We need an economy in which money isn’t a commodity, that can be sucked out of communities and accumulated. If money can be extracted and concentrated to create billionaires, it will be. Local (mutual) credit is a much better means of exchange because we can create as much of it as we need, and it can’t be accumulated in few hands. It’s really an accounting system for who’s done what for whom in a community. Credit is only a problem if states give banks a monopoly over creating it and deciding who gets it. It needs to be created in communities.

Why is a commons economy the way to decentralise power?

1. Because it doesn’t require the state

How many times have you started reading a book or an article about how we can have a wonderful new world of sustainability, peace and prosperity for all, only to realise that the proposed ‘solution’ is to ask the government to do it for us? The state isn’t going to help decentralise power, regardless of the voting method, including first-past-the-post, sortition, citizens’ assemblies, referenda etc. The Empire will overrule any attempt to decentralise power, and no decision-making process will be able to challenge corporate power without (economic) teeth.

The commons economy is built from communities, without extraction of wealth (so we can build safety nets), wealth concentration (so that states are not captured) or a growth imperative (so that we can at least stop making the situation worse). We don’t need permission or help from the Empire or its agents to do it.

2. Because it doesn’t require violence

Anyone who believes the working classes are going to rise up and throw off their chains doesn’t know the working class. After the 20th century, this approach is becoming rarer. And anyway, the Empire controls a giant military machine, that will swat a violent uprising like a fly.

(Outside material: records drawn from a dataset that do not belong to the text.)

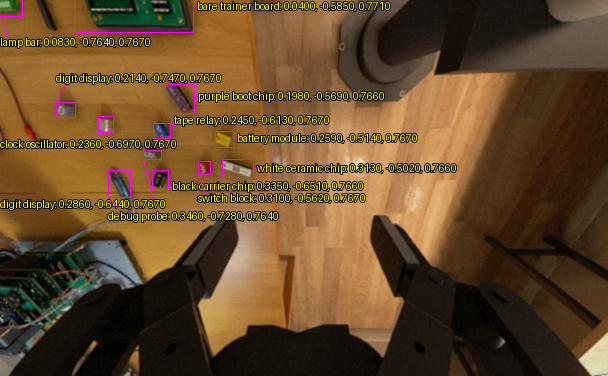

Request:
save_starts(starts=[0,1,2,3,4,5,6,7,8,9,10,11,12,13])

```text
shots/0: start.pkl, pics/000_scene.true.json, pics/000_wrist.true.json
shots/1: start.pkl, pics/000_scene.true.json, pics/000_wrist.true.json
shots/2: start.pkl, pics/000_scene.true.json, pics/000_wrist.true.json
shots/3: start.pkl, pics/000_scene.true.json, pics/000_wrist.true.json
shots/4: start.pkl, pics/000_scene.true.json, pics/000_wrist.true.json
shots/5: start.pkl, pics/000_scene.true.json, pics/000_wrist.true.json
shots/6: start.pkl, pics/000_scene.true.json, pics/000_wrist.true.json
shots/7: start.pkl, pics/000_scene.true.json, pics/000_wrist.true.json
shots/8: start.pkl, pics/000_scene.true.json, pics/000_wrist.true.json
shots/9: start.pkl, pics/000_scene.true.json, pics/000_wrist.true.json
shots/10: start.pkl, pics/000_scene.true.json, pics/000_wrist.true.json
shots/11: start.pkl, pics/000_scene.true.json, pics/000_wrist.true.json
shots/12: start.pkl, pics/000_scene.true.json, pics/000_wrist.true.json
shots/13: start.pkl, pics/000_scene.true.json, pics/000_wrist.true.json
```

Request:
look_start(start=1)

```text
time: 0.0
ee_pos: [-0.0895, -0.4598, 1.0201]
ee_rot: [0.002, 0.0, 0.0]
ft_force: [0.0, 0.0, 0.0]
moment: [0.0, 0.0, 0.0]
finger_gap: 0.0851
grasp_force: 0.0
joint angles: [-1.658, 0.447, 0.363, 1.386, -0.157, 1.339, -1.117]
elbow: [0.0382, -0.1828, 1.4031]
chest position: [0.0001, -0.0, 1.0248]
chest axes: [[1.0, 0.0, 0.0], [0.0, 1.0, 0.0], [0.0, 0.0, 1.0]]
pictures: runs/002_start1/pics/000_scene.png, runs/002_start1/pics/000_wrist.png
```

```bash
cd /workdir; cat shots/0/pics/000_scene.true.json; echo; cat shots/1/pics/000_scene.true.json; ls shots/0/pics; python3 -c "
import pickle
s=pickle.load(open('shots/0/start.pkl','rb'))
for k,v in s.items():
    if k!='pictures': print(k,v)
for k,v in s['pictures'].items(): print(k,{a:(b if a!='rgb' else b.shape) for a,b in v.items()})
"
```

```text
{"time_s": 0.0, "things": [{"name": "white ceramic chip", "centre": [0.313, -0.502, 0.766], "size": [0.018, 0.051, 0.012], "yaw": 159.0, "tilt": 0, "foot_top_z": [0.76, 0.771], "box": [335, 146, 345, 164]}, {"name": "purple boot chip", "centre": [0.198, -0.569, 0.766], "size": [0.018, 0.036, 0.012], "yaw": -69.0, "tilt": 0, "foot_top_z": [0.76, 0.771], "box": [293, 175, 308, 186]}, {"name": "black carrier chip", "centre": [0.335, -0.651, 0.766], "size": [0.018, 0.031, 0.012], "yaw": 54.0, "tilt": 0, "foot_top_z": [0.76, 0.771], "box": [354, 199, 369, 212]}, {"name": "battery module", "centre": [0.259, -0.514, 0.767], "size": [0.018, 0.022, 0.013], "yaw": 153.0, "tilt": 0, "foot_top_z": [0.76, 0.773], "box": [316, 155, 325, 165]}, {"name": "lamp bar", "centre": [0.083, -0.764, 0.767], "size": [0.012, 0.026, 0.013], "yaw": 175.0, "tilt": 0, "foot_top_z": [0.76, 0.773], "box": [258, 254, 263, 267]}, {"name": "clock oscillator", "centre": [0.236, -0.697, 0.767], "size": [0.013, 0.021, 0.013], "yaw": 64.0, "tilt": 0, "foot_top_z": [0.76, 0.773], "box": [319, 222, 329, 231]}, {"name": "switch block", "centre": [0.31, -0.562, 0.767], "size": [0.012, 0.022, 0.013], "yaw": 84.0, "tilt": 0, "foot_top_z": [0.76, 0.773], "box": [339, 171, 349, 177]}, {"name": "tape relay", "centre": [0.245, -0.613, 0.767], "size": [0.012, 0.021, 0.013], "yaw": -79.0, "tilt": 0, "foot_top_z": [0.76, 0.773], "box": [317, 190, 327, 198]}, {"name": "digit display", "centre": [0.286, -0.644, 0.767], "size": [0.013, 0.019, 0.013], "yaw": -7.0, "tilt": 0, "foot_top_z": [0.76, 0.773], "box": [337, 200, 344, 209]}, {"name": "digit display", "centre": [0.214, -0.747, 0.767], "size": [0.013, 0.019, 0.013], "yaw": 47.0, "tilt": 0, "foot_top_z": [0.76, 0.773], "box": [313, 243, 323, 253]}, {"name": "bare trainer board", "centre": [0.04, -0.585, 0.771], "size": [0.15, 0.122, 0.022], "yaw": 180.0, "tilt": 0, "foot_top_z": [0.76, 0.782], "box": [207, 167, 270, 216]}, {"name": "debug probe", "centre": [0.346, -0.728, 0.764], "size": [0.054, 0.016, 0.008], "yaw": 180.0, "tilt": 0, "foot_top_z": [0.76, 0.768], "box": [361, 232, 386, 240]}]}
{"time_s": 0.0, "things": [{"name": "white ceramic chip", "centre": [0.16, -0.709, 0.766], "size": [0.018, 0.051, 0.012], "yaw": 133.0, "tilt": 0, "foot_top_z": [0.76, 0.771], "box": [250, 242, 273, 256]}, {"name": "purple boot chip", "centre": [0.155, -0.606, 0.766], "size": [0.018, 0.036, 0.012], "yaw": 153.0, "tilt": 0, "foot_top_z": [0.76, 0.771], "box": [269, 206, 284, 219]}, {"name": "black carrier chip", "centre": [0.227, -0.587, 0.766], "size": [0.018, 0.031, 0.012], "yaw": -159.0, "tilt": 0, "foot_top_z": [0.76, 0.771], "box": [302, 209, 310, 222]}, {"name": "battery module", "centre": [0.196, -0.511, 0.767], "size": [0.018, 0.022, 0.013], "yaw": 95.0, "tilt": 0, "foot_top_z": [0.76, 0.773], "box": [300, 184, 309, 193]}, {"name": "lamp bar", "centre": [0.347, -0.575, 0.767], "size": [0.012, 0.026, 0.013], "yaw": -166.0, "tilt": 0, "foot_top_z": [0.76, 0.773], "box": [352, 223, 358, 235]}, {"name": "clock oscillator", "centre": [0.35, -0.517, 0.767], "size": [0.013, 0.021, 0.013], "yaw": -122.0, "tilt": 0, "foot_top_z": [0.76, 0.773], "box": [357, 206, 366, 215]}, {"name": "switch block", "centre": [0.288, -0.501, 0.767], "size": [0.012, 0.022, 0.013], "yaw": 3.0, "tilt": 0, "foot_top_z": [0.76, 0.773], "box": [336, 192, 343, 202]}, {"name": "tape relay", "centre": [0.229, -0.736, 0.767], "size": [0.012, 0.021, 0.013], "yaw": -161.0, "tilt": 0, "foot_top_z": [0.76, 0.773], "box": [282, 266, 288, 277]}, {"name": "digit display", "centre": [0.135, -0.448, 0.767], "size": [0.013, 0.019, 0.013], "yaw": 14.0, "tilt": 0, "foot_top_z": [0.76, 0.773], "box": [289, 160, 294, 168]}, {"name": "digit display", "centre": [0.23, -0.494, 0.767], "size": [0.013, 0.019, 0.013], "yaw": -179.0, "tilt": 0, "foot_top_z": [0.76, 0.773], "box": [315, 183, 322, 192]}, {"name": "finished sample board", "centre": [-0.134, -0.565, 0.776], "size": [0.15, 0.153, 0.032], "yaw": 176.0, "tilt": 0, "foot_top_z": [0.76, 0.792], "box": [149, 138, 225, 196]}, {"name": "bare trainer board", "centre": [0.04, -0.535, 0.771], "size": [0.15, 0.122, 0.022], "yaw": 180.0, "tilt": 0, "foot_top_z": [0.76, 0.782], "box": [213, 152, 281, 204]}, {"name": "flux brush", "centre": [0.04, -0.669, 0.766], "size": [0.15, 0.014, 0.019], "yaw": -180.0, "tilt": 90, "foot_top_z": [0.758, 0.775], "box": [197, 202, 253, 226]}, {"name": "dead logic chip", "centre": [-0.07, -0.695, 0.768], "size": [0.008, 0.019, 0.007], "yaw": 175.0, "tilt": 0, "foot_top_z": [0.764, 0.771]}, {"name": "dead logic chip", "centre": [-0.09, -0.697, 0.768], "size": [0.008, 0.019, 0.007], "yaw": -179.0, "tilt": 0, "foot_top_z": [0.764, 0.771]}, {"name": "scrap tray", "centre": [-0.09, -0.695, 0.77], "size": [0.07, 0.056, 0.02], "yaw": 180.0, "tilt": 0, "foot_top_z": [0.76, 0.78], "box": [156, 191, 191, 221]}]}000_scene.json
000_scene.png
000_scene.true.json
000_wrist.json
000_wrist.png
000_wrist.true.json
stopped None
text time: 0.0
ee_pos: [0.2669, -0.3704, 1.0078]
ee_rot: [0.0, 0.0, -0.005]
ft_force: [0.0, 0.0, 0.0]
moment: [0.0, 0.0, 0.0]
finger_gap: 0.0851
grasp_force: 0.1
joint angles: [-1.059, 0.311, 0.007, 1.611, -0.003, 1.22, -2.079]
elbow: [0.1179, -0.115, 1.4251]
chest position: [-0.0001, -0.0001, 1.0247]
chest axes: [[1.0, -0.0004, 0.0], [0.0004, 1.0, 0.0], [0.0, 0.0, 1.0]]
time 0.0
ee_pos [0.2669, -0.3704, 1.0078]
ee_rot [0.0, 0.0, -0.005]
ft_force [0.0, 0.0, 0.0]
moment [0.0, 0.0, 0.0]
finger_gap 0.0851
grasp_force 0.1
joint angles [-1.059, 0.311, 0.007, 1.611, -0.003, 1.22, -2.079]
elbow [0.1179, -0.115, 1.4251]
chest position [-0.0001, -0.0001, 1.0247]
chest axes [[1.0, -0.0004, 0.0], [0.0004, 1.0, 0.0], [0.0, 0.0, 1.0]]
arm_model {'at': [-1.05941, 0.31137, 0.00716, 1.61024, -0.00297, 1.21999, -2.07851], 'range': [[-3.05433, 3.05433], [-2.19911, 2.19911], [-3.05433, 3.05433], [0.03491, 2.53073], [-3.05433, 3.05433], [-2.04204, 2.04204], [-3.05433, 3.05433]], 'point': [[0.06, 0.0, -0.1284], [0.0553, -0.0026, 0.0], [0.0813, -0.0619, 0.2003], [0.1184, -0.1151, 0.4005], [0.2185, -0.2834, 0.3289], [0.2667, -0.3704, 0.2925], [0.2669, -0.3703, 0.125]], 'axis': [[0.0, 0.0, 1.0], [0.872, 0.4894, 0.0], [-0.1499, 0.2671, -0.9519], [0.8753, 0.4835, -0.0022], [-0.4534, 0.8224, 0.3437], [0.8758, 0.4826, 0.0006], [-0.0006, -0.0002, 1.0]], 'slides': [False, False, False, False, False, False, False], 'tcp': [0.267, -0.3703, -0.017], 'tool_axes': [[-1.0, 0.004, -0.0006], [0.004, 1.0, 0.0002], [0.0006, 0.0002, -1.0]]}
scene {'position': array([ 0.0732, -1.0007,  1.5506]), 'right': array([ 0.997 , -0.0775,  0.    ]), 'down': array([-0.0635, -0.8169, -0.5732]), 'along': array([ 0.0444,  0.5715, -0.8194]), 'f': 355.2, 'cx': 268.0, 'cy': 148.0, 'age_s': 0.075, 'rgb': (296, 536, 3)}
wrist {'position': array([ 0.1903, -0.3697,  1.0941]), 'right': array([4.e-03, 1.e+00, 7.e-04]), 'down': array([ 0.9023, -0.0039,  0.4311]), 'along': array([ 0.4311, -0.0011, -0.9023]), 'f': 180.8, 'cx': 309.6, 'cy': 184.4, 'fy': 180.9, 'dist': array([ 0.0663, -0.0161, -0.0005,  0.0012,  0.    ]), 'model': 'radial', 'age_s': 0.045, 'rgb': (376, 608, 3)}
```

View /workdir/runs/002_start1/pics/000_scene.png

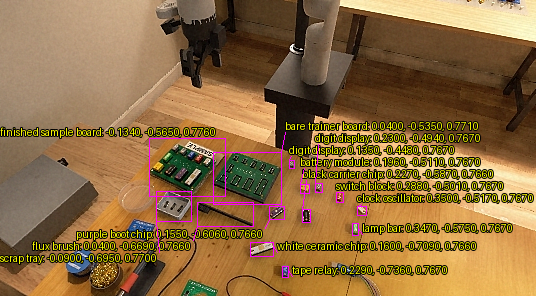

3. Because it doesn’t require debt or money

The co-operative and mutual / friendly society movements in the 19th and early 20th centuries presented a bold challenge to Empire. However, co-ops and mutuals have been around for a century and a half, but capitalists barely know they exist, and if they do, it’s often because they’re buying them and re-absorbing them back into capitalism. In the UK the Co-op Bank, Co-op Energy and most of the building societies (savings & loans companies in the US) are now owned by capitalists. They’re not threatening the Empire, because wonderful as they are, they usually have to incur bank debt to buy infrastructure like housing, or to sell community shares with returns lower than inflation; and when they stumble, asset locks aren’t strong enough to prevent clever lawyers from circumventing them. The commons is the new co-op / mutual movement, but with superpowers (strong asset locks, federation and no requirement for banks, debt or money).

4. Because it involves working-class communities

A lot of social change initiatives feel like a small percentage of middle-class people feeling good about themselves – but the vast majority of the world is working-class, and these approaches never involve them, and usually alienate them, because they don’t have the time or energy to get involved, due to work commitments and financial worries. Stopping working-class people getting to work or having fun is not the way to recruit the working class. But the commons is about providing affordable, good-quality housing, energy, food etc. and jobs – exactly what the working-class need.

What?

What is the commons economy?

The commons economy is an economy in which the essentials of life – housing, energy, land, food, water, transport, social care, the means of exchange etc. are owned in common, in communities, rather than by absentee landlords, corporations or the state. Commons have 3 parts: a) resources / assets, b) ‘commoners’ – local people who control and use them, and c) a set of rules, written by the commoners, so that they’re not lost, by being sold or used up.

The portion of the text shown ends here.